Amir of Fars and Kerman
- Reign: 998–1012
- Predecessor: Samsam al-Dawla
- Successor: Qawam al-Dawla (in Kerman) Sultan al-Dawla (in Fars)
- Born: 971
- Died: December 22, 1012 Arrajan
- Issue: Qawam al-Dawla Sultan al-Dawla Musharrif al-Dawla Jalal al-Dawla
- Father: Adud al-Dawla
- Religion: Twelver Shia Islam

= Baha al-Dawla =

Amir of Iraq from 988 to 1012

Abu Nasr Firuz Kharshadh (أبو نصر فيروز خوارشاذ; died December 22, 1012), better known by his laqab of Baha al-Dawla (بهاء الدوله) was the Buyid amir of Iraq (988–1012), along with Fars and Kerman (998–1012). His early reign was dominated by struggles with his rival relatives over control of the western Persian provinces, but by 998 he managed to establish his supremacy over the Buyid confederation.
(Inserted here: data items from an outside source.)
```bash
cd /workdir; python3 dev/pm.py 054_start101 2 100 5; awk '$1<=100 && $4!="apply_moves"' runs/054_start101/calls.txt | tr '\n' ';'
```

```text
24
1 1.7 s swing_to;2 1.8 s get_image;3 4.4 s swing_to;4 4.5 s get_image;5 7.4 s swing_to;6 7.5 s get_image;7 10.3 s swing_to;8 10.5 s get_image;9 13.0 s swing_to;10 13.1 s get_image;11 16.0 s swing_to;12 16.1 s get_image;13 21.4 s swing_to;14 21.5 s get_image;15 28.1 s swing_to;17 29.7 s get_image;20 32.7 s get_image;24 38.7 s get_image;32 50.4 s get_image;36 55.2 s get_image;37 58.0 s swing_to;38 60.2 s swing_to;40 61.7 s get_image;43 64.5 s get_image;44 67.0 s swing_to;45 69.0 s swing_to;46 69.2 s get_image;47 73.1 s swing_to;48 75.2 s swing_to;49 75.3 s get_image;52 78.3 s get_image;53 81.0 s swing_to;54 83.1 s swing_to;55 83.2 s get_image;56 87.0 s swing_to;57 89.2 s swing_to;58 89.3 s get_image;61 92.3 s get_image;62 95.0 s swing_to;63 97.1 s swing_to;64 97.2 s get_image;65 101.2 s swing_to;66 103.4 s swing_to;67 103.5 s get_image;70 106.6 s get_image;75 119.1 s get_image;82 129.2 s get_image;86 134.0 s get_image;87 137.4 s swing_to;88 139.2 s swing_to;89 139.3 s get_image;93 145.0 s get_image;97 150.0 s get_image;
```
His reign nevertheless saw the increasing encroachment of neighbouring powers on Buyid territory, and marks the beginning of the decline of the Buyids' power. He was the third son of 'Adud al-Dawla.

== Early life ==
In 986, a Dailamite officer named Asfar ibn Kurdawayh rebelled against the ruler of Iraq, Samsam al-Dawla, and changed his allegiance to Sharaf al-Dawla. However, Asfar quickly changed his mind, and declared allegiance to the latter's other brother Abu Nasr Firuz Kharshadh, who was shortly given the honorific epithet of "Baha' al-Dawla." However, Samsam al-Dawla, with the aid of Fuladh ibn Manadhar, suppressed the rebellion, and imprisoned Baha al-Dawla. Samsam al-Dawla shortly made peace with Sharaf al-Dawla, and agreed to release Baha al-Dawla. Sharaf al-Dawla shortly betrayed Samsam al-Dawla, conquered Iraq, and had him imprisoned in a fortress.

== Reign ==
Upon the death of Sharaf al-Dawla in 988, Baha' al-Dawla succeeded him, whereupon he took the additional title of Diya' al-Milla. Samsam al-Dawla, who managed to flee from prison, prevented Baha' al-Dawla from gaining all of Sharaf al-Dawla's possessions by taking control of Fars, Kerman and Khuzestan. Both Baha' al-Dawla and Samsam al-Dawla, however, were threatened by their granduncle Fakhr al-Dawla, the ruler of Jibal, who invaded Khuzestan in an attempt to drive a wedge between the two brothers' territories. This act prompted the brothers to draw up an alliance. Samsam al-Dawla recognized Baha' al-Dawla as the ruler of Iraq and Khuzestan, while he himself kept Arrajan, Fars and Kerman. Both promised to consider each other as equals, and took the title of king (malik). In 990, Baha' al-Dawla appointed Sabur ibn Ardashir as his vizier.

In 991 Baha' al-Dawla attempted to gain supremacy over Samsam al-Dawla's realm. He took the ancient Persian title of Shâhanshâh and invaded the latter's territory. His forces were defeated, however, and Samsam al-Dawla regained Khuzestan and even gained control of the Buyid territories in Oman. He then recognized Fakhr al-Dawla as senior amir, submitting to his authority.

Fakhr al-Dawla's death in 997, coupled with Samsam al-Dawla's increasing troubles within his realm, provided Baha' al-Dawla with the opportunity to assert his authority in Persia. He gained the support of the Hasanwayhid ruler Badr ibn Hasanwayh and prepared for the expedition. The invasion began in December 998; scarcely had it commenced when Samsam al-Dawla was killed by one of the sons of 'Izz al-Dawla who had risen in revolt. Baha' al-Dawla then took Shiraz, defeated 'Izz al-Dawla's sons, and was joined by the Dailamites of Fars under Ibn Ustadh-Hurmuz. For the rest of his life Baha' al-Dawla remained in Fars. He also managed to gain indirect control over northern Iran, where Fakr al-Dawla's two sons Majd al-Dawla and Shams al-Dawla recognized him as senior amir by 1009 or 1010. In 1001, Baha' al-Dawla appointed Ibn Ustadh-Hurmuz as the governor of Ahvaz, and one year later, appointed him as the governor of Iraq, where he kept order by solving disputes between different religious sects, and by defeating bandits who had caused chaos in the region.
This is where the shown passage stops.